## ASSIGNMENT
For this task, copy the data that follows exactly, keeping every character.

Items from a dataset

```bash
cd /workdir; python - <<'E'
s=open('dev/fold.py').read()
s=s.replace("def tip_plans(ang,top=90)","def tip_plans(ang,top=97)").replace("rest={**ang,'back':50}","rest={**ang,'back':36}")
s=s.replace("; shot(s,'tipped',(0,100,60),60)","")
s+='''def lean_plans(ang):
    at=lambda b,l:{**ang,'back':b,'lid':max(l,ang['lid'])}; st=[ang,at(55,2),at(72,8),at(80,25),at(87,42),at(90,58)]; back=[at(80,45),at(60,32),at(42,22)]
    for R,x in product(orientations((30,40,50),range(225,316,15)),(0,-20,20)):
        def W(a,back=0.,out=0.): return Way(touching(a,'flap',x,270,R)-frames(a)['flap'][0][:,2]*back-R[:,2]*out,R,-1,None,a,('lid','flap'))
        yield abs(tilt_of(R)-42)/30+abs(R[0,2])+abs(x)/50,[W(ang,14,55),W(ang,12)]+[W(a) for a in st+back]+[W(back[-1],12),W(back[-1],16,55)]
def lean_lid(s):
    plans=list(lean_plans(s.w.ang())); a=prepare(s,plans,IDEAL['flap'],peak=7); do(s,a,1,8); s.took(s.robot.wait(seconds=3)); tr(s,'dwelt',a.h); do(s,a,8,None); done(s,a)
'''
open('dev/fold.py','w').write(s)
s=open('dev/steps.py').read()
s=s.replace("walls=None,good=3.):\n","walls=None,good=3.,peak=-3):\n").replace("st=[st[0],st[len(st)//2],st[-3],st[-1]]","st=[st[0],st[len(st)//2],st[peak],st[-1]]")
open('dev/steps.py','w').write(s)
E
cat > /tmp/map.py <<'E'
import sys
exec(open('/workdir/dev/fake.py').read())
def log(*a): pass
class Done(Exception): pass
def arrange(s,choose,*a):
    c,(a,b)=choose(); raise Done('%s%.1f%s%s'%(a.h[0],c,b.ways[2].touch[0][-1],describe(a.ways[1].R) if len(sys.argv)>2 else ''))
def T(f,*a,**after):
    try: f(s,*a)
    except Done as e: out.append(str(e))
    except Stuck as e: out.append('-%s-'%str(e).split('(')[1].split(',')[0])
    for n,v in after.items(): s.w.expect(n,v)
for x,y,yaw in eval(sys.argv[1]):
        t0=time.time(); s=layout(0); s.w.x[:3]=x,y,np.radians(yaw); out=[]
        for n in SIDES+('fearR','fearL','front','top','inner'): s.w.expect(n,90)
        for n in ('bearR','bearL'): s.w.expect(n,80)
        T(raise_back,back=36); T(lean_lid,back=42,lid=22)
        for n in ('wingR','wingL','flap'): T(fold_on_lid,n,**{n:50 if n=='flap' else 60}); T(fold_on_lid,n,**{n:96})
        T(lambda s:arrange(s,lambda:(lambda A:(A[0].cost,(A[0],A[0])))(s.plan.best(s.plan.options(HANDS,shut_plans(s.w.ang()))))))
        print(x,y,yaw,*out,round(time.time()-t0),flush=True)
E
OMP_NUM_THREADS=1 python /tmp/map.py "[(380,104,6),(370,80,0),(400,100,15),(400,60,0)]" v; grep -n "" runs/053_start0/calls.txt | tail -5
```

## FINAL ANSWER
```bash
cd /workdir; python - <<'E'
s=open('dev/fold.py').read()
s=s.replace("def tip_plans(ang,top=90)","def tip_plans(ang,top=97)").replace("rest={**ang,'back':50}","rest={**ang,'back':36}")
s=s.replace("; shot(s,'tipped',(0,100,60),60)","")
s+='''def lean_plans(ang):
    at=lambda b,l:{**ang,'back':b,'lid':max(l,ang['lid'])}; st=[ang,at(55,2),at(72,8),at(80,25),at(87,42),at(90,58)]; back=[at(80,45),at(60,32),at(42,22)]
    for R,x in product(orientations((30,40,50),range(225,316,15)),(0,-20,20)):
        def W(a,back=0.,out=0.): return Way(touching(a,'flap',x,270,R)-frames(a)['flap'][0][:,2]*back-R[:,2]*out,R,-1,None,a,('lid','flap'))
        yield abs(tilt_of(R)-42)/30+abs(R[0,2])+abs(x)/50,[W(ang,14,55),W(ang,12)]+[W(a) for a in st+back]+[W(back[-1],12),W(back[-1],16,55)]
def lean_lid(s):
    plans=list(lean_plans(s.w.ang())); a=prepare(s,plans,IDEAL['flap'],peak=7); do(s,a,1,8); s.took(s.robot.wait(seconds=3)); tr(s,'dwelt',a.h); do(s,a,8,None); done(s,a)
'''
open('dev/fold.py','w').write(s)
s=open('dev/steps.py').read()
s=s.replace("walls=None,good=3.):\n","walls=None,good=3.,peak=-3):\n").replace("st=[st[0],st[len(st)//2],st[-3],st[-1]]","st=[st[0],st[len(st)//2],st[peak],st[-1]]")
open('dev/steps.py','w').write(s)
E
cat > /tmp/map.py <<'E'
import sys
exec(open('/workdir/dev/fake.py').read())
def log(*a): pass
class Done(Exception): pass
def arrange(s,choose,*a):
    c,(a,b)=choose(); raise Done('%s%.1f%s%s'%(a.h[0],c,b.ways[2].touch[0][-1],describe(a.ways[1].R) if len(sys.argv)>2 else ''))
def T(f,*a,**after):
    try: f(s,*a)
    except Done as e: out.append(str(e))
    except Stuck as e: out.append('-%s-'%str(e).split('(')[1].split(',')[0])
    for n,v in after.items(): s.w.expect(n,v)
for x,y,yaw in eval(sys.argv[1]):
        t0=time.time(); s=layout(0); s.w.x[:3]=x,y,np.radians(yaw); out=[]
        for n in SIDES+('fearR','fearL','front','top','inner'): s.w.expect(n,90)
        for n in ('bearR','bearL'): s.w.expect(n,80)
        T(raise_back,back=36); T(lean_lid,back=42,lid=22)
        for n in ('wingR','wingL','flap'): T(fold_on_lid,n,**{n:50 if n=='flap' else 60}); T(fold_on_lid,n,**{n:96})
        T(lambda s:arrange(s,lambda:(lambda A:(A[0].cost,(A[0],A[0])))(s.plan.best(s.plan.options(HANDS,shut_plans(s.w.ang()))))))
        print(x,y,yaw,*out,round(time.time()-t0),flush=True)
E
OMP_NUM_THREADS=1 python /tmp/map.py "[(380,104,6),(370,80,0),(400,100,15),(400,60,0)]" v; grep -n "" runs/053_start0/calls.txt | tail -5
```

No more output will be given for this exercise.